The Court of Appeal has handed down judgment in the matter of Department For Communities and Local Government v Blackmore on the issue of contributory negligence for smoking in asbestos related lung cancer cases. The defendant’s appeal was dismissed. Badger v The Ministry of Defence [2005] EWHC 2941 (QB) approved. The deduction for contributory negligence for smoking remained at 30%.


Mr Cyril Frances Blackmore, had been employed between 1966 and 1986 by the erstwhile department in the Devonport Dockyard as a general decorator. His work involved significant contact with asbestos fibres, including clearing off asbestos from pipework and the preparation and stripping of asbestos in factories. Approximately 20% of his working time was spent in conditions where there was asbestos dust. At no time during the 20 years was he provided with a dust mask or any protective equipment.

Mr Blackmore started smoking in 1950, when aged 14. He smoked around 20 cigarettes a day, until approximately 2005.

Mr Blackmore developed lung cancer which became symptomatic in 2009 and he died on 28 October 2010, aged 74 years, of adenocarcinoma of the lungs with metastes. Mineral fibre analysis of the lungs post mortem indicated a quantity of total retained asbestos fibre count above the level at which the risk of contracting lung cancer doubles.
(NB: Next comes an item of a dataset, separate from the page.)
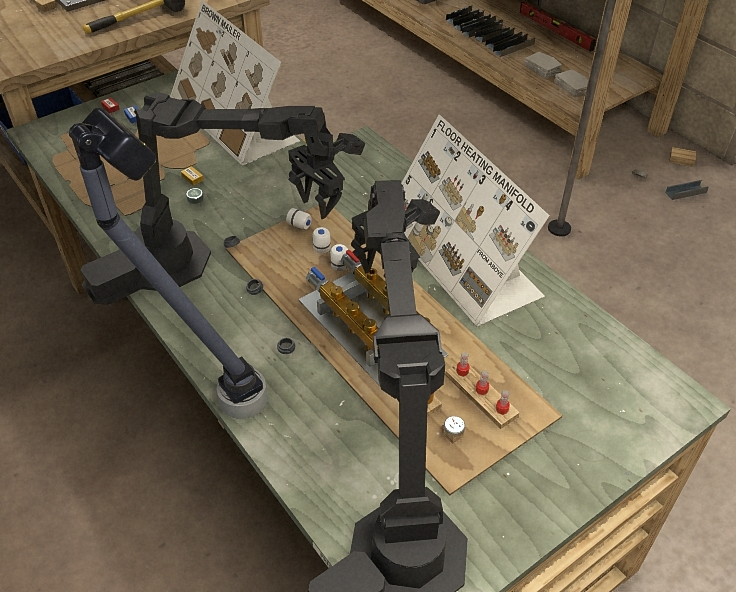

Claims in negligence and for breach of statutory duty were brought by his estate against the Department for Communities and Local Government, whose predecessors were responsible for Mr Blackmore’s employment.

The appeal concerned the level of contributory negligence on the part of the deceased and the reduction in damages which followed.

The decision

In his judgment Lord Justice Lloyd Jones stated at paragraph 35:

“There is therefore, to my mind, no inconsistency between liability under the Fairchild principle, which is limited to the contribution made by the tortfeasor to the increase in risk of contracting the disease and where contributory negligence does not arise, and liability under the doubling the risk principle, where the tortfeasor has made a material contribution to the damage and is liable for the full extent of the loss subject to contributory negligence. I can, therefore, see no good reason, when determining responsibility under section 1 of the 1945 Act in cases such as the present, to limit consideration to matters of causation or to deny any role to blameworthiness.”


“In these circumstances it is not necessary to consider whether Fairchild has any application in circumstances such as those of the present case where the contributory causes represent different agencies.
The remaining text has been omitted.